Why it is more important than ever to show rather than tell

This weekend marks a significant next step in the easing of lockdown restrictions.

Pub, cafes, restaurants, cinemas, hotels, caravan parks, theme parks and bingo halls are among the businesses and attractions that can reopen on Saturday (4/7) as the two-metre social distancing rule is replaced by ‘one metre plus’.

While many will be gagging for that first pint, meal out or film on the big screen, others have not left their home for months and will be apprehensive about anything close to approaching a return to normality.

How can businesses convince these cautious customers that is it safe to return while not making the experience sound too sanitised to those desperate to enjoy a night out?

It is going to be a delicate balancing act, but the key here is to ‘show’ rather than tell’, something we regularly tell delegates on our media training courses.

Here is a quote I saw in the Mirror from a spokesperson from Mitchells and Butlers, which owns a string of pub chains.

The spokesperson said: "We’re taking great care to make sure that the safety and wellbeing of our guests and colleagues remains at the very forefront of all of our re-opening preparations from the July 4.”

Is that enough to reassure you to visit one of its pubs?

It might be good to know our safety is at the ‘forefront of the re-opening preparation’, but it would be a much stronger, and reassuring message if they went on to tell us what safety measures they were introducing or at least considering at this point.

As I write this blog, a holiday park in Devon has emailed me to tell me that it is now taking bookings and, as a way of offering some virus reassurance, it informs me that it is spending ‘an additional 50 per cent more time cleaning the accommodation’.

That may sound impressive on the face of it, but it feels vague and more detail would surely provide greater reassurance.

Expand the message to show me exactly what you are doing differently with that additional time to make the caravans and the wider site ‘Covid secure’.

Give us some examples of the steps that have been taken.

Compare what you have just seen with these examples I saw in the Morning Advertiser, the trade publication for the pub industry.

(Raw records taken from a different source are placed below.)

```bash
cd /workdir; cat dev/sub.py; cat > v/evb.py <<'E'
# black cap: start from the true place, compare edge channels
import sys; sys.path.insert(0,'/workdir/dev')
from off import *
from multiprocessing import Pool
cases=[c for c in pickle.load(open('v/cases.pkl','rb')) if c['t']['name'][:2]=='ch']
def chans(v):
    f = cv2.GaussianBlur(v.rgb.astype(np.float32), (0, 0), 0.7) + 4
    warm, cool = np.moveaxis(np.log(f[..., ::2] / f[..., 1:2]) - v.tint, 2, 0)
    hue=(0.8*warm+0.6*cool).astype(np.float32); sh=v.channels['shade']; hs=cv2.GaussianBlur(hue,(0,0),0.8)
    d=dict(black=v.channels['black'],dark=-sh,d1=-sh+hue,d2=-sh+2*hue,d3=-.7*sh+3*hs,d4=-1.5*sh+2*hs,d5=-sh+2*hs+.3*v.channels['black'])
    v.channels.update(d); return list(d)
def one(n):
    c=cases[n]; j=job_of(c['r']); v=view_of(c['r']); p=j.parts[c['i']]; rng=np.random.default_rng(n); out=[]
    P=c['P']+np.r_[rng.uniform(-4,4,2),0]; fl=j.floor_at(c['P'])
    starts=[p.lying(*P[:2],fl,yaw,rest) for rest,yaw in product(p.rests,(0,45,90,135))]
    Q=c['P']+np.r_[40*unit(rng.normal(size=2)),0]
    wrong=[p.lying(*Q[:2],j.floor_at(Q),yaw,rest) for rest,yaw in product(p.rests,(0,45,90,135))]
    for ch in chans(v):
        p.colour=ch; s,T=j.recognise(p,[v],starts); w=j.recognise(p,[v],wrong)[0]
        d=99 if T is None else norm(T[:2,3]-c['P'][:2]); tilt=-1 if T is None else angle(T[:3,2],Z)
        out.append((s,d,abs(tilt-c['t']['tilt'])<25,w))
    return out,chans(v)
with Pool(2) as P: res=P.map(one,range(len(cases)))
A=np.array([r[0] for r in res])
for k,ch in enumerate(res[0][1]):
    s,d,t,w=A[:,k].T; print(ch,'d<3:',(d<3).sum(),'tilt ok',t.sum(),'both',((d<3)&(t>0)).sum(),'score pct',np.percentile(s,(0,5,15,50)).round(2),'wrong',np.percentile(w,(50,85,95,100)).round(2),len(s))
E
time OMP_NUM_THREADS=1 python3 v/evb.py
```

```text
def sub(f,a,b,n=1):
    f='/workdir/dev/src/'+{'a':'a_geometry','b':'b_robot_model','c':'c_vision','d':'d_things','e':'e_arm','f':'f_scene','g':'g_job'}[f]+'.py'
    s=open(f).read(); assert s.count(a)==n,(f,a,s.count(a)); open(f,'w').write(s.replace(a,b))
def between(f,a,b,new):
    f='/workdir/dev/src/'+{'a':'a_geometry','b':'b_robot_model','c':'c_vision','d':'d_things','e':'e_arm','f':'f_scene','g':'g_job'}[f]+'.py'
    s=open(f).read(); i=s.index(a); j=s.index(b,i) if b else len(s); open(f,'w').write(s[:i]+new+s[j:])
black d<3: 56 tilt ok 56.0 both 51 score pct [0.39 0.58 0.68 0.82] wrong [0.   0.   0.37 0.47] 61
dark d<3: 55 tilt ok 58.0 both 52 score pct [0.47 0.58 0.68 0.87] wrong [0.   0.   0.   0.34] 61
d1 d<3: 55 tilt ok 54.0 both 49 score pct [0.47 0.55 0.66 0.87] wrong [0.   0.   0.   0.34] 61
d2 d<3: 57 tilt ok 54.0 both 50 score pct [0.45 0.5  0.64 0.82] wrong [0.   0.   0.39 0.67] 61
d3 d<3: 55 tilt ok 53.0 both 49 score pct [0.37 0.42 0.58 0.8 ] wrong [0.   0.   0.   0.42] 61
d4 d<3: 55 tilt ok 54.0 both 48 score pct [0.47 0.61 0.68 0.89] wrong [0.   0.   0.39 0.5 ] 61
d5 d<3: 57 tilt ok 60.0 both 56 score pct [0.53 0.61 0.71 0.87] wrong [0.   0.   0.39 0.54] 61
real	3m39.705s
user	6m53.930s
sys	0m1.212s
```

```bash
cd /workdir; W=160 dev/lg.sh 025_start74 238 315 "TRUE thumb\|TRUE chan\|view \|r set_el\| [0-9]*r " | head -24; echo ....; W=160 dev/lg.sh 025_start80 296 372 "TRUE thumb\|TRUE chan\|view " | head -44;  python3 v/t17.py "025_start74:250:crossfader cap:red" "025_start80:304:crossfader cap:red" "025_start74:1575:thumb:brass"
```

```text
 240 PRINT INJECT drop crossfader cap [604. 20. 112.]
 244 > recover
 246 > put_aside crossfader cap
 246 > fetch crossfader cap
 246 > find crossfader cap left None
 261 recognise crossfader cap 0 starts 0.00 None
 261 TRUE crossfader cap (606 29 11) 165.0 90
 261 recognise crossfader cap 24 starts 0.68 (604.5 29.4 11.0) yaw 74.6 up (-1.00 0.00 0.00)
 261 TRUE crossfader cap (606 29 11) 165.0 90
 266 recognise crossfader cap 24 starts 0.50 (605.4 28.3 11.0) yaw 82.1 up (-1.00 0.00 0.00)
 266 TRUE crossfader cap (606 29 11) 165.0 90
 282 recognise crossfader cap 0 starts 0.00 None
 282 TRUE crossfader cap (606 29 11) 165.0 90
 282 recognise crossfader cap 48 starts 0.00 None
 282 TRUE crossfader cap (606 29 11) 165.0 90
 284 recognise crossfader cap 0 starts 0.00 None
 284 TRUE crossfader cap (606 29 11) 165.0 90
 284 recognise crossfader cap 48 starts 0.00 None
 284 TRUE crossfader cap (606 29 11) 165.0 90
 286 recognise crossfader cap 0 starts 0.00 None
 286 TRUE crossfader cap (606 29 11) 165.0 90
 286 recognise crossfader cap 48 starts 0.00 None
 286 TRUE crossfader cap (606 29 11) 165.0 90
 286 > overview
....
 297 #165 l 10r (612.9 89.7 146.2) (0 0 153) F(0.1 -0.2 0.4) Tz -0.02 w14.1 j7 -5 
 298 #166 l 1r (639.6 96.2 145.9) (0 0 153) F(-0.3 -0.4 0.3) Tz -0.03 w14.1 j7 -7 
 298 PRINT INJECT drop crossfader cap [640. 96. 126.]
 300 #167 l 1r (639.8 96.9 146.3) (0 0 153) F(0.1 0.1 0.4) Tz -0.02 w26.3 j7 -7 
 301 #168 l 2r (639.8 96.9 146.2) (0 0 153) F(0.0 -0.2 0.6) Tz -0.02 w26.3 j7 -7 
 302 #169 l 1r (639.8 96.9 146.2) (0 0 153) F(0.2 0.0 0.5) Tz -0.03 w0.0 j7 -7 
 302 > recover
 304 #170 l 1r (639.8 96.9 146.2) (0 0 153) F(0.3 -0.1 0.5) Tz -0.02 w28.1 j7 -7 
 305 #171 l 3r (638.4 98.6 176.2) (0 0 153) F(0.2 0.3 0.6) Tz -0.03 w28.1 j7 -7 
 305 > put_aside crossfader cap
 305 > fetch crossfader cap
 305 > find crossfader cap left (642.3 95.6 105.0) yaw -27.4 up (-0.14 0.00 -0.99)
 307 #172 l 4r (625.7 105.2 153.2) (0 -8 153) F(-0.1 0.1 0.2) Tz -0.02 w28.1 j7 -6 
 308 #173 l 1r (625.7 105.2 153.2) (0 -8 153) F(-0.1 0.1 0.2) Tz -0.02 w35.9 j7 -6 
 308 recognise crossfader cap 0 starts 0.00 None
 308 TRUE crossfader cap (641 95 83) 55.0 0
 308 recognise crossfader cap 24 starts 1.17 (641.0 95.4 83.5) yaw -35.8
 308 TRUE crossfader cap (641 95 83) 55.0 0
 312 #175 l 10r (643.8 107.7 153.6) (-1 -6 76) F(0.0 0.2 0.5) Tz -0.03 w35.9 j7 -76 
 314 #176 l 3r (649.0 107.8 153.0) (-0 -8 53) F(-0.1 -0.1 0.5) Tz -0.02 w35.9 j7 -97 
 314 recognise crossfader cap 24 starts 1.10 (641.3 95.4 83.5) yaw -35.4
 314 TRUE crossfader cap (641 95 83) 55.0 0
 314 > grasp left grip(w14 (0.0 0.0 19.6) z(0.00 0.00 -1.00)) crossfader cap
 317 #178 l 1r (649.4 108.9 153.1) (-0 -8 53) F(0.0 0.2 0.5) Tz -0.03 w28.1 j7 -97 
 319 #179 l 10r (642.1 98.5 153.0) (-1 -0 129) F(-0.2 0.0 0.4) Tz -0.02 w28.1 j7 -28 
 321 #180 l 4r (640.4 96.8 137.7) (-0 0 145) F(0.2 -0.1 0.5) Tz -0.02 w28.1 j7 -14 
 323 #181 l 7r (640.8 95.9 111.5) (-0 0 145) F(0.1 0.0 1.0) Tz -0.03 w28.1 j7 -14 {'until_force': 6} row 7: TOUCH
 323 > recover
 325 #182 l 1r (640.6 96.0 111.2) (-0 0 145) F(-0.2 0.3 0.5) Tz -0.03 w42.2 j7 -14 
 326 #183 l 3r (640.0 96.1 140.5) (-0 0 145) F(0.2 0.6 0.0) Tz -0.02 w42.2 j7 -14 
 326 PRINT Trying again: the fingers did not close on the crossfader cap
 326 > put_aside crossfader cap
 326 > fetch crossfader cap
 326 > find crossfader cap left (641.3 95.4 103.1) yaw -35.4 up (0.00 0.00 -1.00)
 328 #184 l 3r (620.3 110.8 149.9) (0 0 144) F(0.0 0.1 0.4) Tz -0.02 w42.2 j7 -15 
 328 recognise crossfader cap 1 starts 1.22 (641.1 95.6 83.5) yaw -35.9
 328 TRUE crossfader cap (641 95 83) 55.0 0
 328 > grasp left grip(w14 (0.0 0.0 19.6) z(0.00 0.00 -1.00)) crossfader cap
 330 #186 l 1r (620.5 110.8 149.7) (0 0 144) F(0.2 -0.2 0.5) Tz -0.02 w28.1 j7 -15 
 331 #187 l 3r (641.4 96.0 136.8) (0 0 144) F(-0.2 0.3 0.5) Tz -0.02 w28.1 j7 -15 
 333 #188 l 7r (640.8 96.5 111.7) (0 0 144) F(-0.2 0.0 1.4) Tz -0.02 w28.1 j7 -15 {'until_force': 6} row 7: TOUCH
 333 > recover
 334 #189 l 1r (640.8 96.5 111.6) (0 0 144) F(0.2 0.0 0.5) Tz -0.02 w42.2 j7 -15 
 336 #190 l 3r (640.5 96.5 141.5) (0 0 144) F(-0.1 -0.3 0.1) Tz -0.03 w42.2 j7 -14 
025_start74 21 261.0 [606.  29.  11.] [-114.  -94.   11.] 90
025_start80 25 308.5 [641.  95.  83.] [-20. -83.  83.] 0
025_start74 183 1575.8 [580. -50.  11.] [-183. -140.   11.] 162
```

Edward Anderson, who runs three pubs in Cheltenham, told the publication: “We hope to open our two pub gardens on a weekday evening soon. We are keeping our pub which has no garden closed.

“We are not comfortable having guests sat inside yet.

“We have provided more shelter in our gardens and are going to serve out of windows. Our toilets have been adapted for single person use.”

Brendan Padfield who runs a pub in Suffolk said: “We have created snugs – panelled enclosures with a glass top quarter. They should make the customers feel safe and they are certainly really cosy.

“A wonderful kind and generous customer has bought a brand new marquee and loaned it to us for free. This will enable less confident diners to safely eat outside with the knowledge they won’t get wet with rain.”

How do those quotes make you feel?

Providing more detail about the steps that are being introduced not only helps to make us feel our safety is being taken seriously, but we can also start to picture how our night out could look and feel if we venture to one of these pubs.

Showing us what action has been taken makes the safety messages believable.

This is not a new thing. We’ve been talking about it on our media training courses for years.

Let’s use a non-coronavirus related example.

You’ve probably heard many organisations and their spokespeople say something along the lines of ‘we are passionate about customer service’ or ‘we take complaints of this nature extremely seriously’.

It sounds scripted, vague and lacks imagination and, as a result, doesn’t feel particularly believable.

But if you can provide examples of the extra lengths you are taking for your customers, then it comes to life and is much more believable. 

This Saturday’s lockdown easing is just the next step. Gyms, spas, nail bars, casinos and conference centres are among the business still waiting for dates for when they can re-open doors.

Even those non-essential shops included in earlier easings of the lockdown still need to convince customers it is safe to return, with footfall considerably down on last year.

Getting the messaging right and showing customers it is safe to return will play a huge part in whether reopening is ultimately successful for your business.